Зловещие маски Корсакова - Игорь Евдокимов
– Видимо, в это озеро и провалился Николай Александрович при попытке сбежать, – размышлял вслух Владимир. – В таком случае первая бомба может быть где-то поблизости.
– А алтарь? – спросил его Постольский, встав рядом.
– А алтарь, вероятнее всего, и является своего рода маяком, который притягивает существ из другого мира, – пояснил Корсаков и двинулся к светящемуся куску камня. Постольский и Беккер последовали за ним, Федор и Коростылев слегка отстали – Николай, казалось, чувствовал себя все хуже и хуже и уже не мог передвигаться без помощи камердинера.
Когда Корсаков достаточно приблизился к алтарю, луч его потайного фонаря, пусть и бьющий не в полную силу, выхватил из темноты лежащие подле святилища человеческие фигуры.
– Только не это! – выдохнул Павел и бросился вперед. Корсаков с Беккером последовали за ним.
Как они и опасались, одной из лежавших фигур оказалась Наталья Аркадьевна. Постольский и Беккер упали перед ней на колени. Поручик попытался уловить дыхание, а профессор сразу же взял женщину за руку, ища пульс. Несколько томительных мгновений спустя они переглянулись – и их лица озарили робкие улыбки. Вильям Янович повернулся к догоняющим Николаю и Федору и прокричал:
– Мы нашли ее! Она жива!
Корсаков их радости не разделял. Он навел фонарь на второго человека и пристально его разглядывал, чувствуя, как невидимая холодная ладонь сжимает сердце. Владимир медленно стянул с руки перчатку.
Постольский перевел взгляд с Натальи на лежащее перед Корсаковым тело – и в ужасе отшатнулся. На него остекленевшими мертвыми глазами смотрела точная копия Николая Александровича Коростылева. Труп был полностью обнажен. В груди зияла, ощетинившись осколками ребер, дыра.
В наступившей тишине напряженный голос Корсакова прозвучал особенно отчетливо:
– Федор, позвольте вопрос: когда вы собирались сказать, что Николай и Никита были не просто братьями, а близнецами?
XVI
1881 год, июнь, подземный грот, ночь
Еще не закончив говорить, Владимир уже повернулся и вскинул свой револьвер, выцеливая Коростылева. Однако тот тоже не стал медлить. Кожа мгновенно слезла с его левой руки, которой он опирался на Федора. Конечность, превратившаяся в омерзительное слизистое щупальце, утыканное присосками и острыми зазубринами, обвилась вокруг шеи камердинера. Федор испуганно вскрикнул. Щупальце напряглось, не позволяя ему пошевелиться. Сам Коростылев скользнул за спину слуге, мешая Корсакову выстрелить. Судя по тошнотворным звукам, он продолжал сбрасывать с себя человеческую личину.

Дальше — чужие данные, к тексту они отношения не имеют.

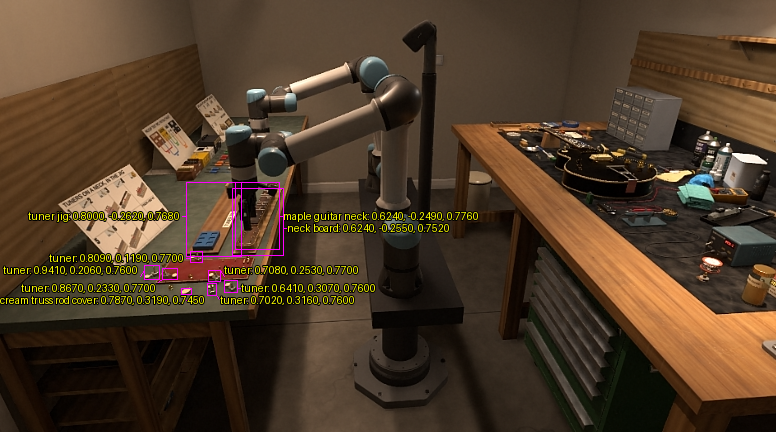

Постольский сориентировался мгновенно. Он бросился в сторону, пытаясь обойти стремительно мутирующего Коростылева с фланга, чтобы выстрелить самому или заставить того повернуться и раскрыться перед Владимиром.
– Стой, не надо! – окрикнул его Корсаков, но события развивались чересчур стремительно.
Коростылев вскинул остатки правой руки. Из нее выстрелило второе щупальце – слишком длинное и крепкое, чтобы можно было вообразить его прятавшимся в человеческом теле. В мгновение ока оно оплело карабин Постольского и рвануло прежде, чем тот успел спустить курок. И Владимир слишком хорошо представлял, что последует дальше.
– Беккер, ловите! – крикнул он растерявшемуся Вильяму Яновичу и бросил ему потайной фонарь. Тот описал дугу и попал прямо в руки профессору. Беккер вцепился в него со всей мочи, не дав упасть.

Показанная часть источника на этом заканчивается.